For the first time, cars accounted for 50% of the total net-adds for the quarter. The spectrum auction ended and the ecosystem is busy finding and executing on big deals. While the operators struggled to maintain growth, the overall wireless market is expected to grow 18% in 2017.

In the last 12 months, T-Mobile has captured 58% of the postpaid net-adds. Sprint+T-Mobile are less than 2M subs away from overtaking AT&T.

Unlimited price war reached its inevitable apex with Verizon buckling under market intensity and offering unlimited. It has been 7 years since all four operators offered unlimited (but limited) data pricing in the US.

Despite the negative service revenue growth, net-income improved 13% as operators tightened their belts and lowered their expenditures

Verizon continued its steady march on the IoT/Telematics front. In 2017, it will become the third global operator to pass the $1B mark in the segment.

Income/sub/mo recovered from last quarter with all operators showing improvement in profitability. On average, AT&T and Verizon took the bulk of the profits while T-Mobile and Sprint kept their numbers in the positive territory.

Overall ARPU continues to decline partly because of the device mix which is now including IoT that tend to be low ARPU albeit highly profitable subscriptions. But, the main reason of the decline is competitive intensity.

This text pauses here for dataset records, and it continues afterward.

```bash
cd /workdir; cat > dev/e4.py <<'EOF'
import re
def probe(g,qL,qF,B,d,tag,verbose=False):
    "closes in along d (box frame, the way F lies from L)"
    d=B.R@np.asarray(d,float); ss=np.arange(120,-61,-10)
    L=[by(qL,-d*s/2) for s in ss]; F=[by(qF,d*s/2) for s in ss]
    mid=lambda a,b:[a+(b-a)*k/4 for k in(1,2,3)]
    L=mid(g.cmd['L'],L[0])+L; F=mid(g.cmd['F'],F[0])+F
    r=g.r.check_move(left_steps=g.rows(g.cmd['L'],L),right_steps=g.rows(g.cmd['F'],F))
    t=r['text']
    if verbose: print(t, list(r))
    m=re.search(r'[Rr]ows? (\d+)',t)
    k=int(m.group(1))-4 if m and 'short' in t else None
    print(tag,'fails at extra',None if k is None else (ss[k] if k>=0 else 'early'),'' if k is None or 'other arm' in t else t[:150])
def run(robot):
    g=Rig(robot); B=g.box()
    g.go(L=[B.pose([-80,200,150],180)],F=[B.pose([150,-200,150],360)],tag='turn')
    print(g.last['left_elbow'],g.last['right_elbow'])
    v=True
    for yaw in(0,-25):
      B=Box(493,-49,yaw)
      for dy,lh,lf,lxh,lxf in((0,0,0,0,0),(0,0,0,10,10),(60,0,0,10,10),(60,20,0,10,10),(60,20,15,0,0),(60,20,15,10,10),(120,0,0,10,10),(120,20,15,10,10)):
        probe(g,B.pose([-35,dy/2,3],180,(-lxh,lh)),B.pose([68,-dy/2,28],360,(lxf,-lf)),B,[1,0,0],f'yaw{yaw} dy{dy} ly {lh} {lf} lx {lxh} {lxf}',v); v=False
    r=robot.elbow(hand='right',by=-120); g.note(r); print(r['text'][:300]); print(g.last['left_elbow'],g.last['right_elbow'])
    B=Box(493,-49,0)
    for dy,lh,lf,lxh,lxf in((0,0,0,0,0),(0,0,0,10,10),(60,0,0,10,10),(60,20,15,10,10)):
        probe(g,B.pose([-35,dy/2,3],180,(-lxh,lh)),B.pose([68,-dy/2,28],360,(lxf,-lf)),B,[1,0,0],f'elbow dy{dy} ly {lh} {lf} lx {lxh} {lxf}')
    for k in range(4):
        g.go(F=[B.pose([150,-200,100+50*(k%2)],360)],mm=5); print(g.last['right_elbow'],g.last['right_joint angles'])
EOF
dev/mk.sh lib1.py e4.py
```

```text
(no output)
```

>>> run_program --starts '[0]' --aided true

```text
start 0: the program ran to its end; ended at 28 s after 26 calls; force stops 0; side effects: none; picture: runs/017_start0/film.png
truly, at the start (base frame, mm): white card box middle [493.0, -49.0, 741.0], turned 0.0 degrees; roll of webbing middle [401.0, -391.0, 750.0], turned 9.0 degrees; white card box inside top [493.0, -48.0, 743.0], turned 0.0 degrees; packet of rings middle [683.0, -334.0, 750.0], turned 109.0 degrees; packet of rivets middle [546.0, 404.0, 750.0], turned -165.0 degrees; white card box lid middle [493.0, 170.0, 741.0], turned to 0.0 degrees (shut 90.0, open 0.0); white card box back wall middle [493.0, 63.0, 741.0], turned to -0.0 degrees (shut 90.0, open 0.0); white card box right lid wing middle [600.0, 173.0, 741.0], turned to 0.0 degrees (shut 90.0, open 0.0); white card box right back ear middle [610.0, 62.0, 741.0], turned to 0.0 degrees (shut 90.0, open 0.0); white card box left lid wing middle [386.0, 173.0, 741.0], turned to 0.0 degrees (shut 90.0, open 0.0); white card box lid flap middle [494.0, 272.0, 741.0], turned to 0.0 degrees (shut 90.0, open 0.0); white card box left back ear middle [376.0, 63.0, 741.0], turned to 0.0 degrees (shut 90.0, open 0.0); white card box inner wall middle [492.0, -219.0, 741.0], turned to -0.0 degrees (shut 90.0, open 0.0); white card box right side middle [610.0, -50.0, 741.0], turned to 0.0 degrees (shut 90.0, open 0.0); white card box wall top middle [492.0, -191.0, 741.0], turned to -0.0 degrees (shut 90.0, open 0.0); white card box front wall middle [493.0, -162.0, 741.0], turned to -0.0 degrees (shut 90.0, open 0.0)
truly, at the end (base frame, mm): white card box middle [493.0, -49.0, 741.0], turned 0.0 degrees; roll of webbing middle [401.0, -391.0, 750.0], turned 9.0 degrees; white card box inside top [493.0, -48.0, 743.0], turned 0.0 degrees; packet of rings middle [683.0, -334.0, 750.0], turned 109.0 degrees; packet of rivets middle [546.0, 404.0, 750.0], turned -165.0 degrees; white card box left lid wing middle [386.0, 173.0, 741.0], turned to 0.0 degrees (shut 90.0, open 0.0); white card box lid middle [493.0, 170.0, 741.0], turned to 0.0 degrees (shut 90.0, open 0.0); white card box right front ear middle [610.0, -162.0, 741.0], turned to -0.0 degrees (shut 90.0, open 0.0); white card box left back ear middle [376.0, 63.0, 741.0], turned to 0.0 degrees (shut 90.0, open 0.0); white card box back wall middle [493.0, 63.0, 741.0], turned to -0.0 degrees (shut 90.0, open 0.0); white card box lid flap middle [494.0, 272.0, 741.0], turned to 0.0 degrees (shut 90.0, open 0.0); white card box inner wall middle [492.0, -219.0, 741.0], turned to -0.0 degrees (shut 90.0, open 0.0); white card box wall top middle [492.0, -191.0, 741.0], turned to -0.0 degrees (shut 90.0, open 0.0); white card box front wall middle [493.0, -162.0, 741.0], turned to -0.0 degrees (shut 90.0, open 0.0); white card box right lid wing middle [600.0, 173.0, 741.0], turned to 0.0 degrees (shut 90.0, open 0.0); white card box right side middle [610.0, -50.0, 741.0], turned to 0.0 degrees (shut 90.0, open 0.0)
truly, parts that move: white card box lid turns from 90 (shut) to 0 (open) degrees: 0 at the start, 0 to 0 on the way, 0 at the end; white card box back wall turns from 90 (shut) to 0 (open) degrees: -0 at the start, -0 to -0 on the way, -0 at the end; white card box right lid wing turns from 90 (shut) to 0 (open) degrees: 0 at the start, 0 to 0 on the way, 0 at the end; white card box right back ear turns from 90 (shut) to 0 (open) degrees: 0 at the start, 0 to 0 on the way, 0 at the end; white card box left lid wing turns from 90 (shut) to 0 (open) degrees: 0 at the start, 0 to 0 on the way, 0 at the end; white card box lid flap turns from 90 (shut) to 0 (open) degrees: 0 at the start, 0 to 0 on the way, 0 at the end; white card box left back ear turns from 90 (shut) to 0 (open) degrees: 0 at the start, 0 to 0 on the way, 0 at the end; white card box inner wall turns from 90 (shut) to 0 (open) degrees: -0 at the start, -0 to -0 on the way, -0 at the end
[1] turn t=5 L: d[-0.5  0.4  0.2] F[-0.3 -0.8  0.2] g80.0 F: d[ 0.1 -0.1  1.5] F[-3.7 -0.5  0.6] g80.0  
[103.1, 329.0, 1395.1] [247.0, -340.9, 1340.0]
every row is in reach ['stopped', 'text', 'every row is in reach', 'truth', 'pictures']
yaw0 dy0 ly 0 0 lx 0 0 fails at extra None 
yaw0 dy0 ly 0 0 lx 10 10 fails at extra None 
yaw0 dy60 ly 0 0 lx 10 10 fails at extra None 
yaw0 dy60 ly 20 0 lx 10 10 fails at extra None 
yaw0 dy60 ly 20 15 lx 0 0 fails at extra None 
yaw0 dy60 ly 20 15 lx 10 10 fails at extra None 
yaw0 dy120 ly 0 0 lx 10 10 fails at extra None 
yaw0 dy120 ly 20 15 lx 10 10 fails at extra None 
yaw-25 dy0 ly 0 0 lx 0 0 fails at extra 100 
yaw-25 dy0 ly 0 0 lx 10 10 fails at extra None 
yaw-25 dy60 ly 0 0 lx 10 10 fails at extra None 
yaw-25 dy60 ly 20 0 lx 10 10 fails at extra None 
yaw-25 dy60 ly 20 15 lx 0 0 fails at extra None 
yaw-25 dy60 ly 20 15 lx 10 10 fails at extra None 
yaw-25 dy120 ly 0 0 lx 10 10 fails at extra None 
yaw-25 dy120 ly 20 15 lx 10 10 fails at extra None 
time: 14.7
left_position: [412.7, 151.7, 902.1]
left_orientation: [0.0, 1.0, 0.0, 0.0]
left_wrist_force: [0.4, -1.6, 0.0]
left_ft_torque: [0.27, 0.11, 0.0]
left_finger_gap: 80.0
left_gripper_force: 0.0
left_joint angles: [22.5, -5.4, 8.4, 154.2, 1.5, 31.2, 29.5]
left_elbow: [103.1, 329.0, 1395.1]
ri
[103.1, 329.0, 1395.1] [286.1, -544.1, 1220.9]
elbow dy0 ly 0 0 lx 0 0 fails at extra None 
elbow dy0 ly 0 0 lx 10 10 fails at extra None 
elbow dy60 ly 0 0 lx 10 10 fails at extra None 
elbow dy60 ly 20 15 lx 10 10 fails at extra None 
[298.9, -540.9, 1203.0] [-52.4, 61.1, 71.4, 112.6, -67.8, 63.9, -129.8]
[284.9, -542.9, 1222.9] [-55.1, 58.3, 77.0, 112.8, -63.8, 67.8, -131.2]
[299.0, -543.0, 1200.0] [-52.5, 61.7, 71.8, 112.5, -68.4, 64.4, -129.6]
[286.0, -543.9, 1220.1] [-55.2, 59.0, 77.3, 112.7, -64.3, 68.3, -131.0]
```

The mobile data consumption continues to rise. US is third behind Finland and Korea in terms of GB consumed per sub/month and first amongst nations with more 60M population. Given the unlimited availability across all operators, US could surpass Korea in usage this year.

The average data consumption in the US is likely to cross 6GB/mo by the end of 2017. The first 1GB took roughly 210 months. The last one just 4 months.

Overall, US is number one in total Zettabytes consumed on mobile networks ahead of second placed China by a distance.

Industry capex declined sharply by 18%, one of the sharpest decline industry has ever experienced in the US. Part of it is because all operators are mostly done with their LTE buildout.

T-Mobile accounted for 337% net-adds for the quarter. If we look at just the Phone Net-adds, T-Mobile pretty much cleans the table for the quarter.

In Q1 17, net-adds from IoT+Cars continued to lead the new additions to the ecosystem. By the end of Q1 17, AT&T had almost 13M cars connected to their network, probably the most by any operator.

The SMS traffic has fallen off sharply. We are now at the levels when iOS and Android were just born back in the late 2000s. The overall industry upgrade cycle is over 2.7 years now.

Apple captured 77% of the profits in Q1 17. However, the smartphone segment saw declines in both revenues and profits.

Apple hit $800 Billion market cap for the first time earlier this month – a first for any US company. The race for a trillion is really on. With its 10th year anniversary iPhone due this fall, the odds of the trillion milestone have increased considerably.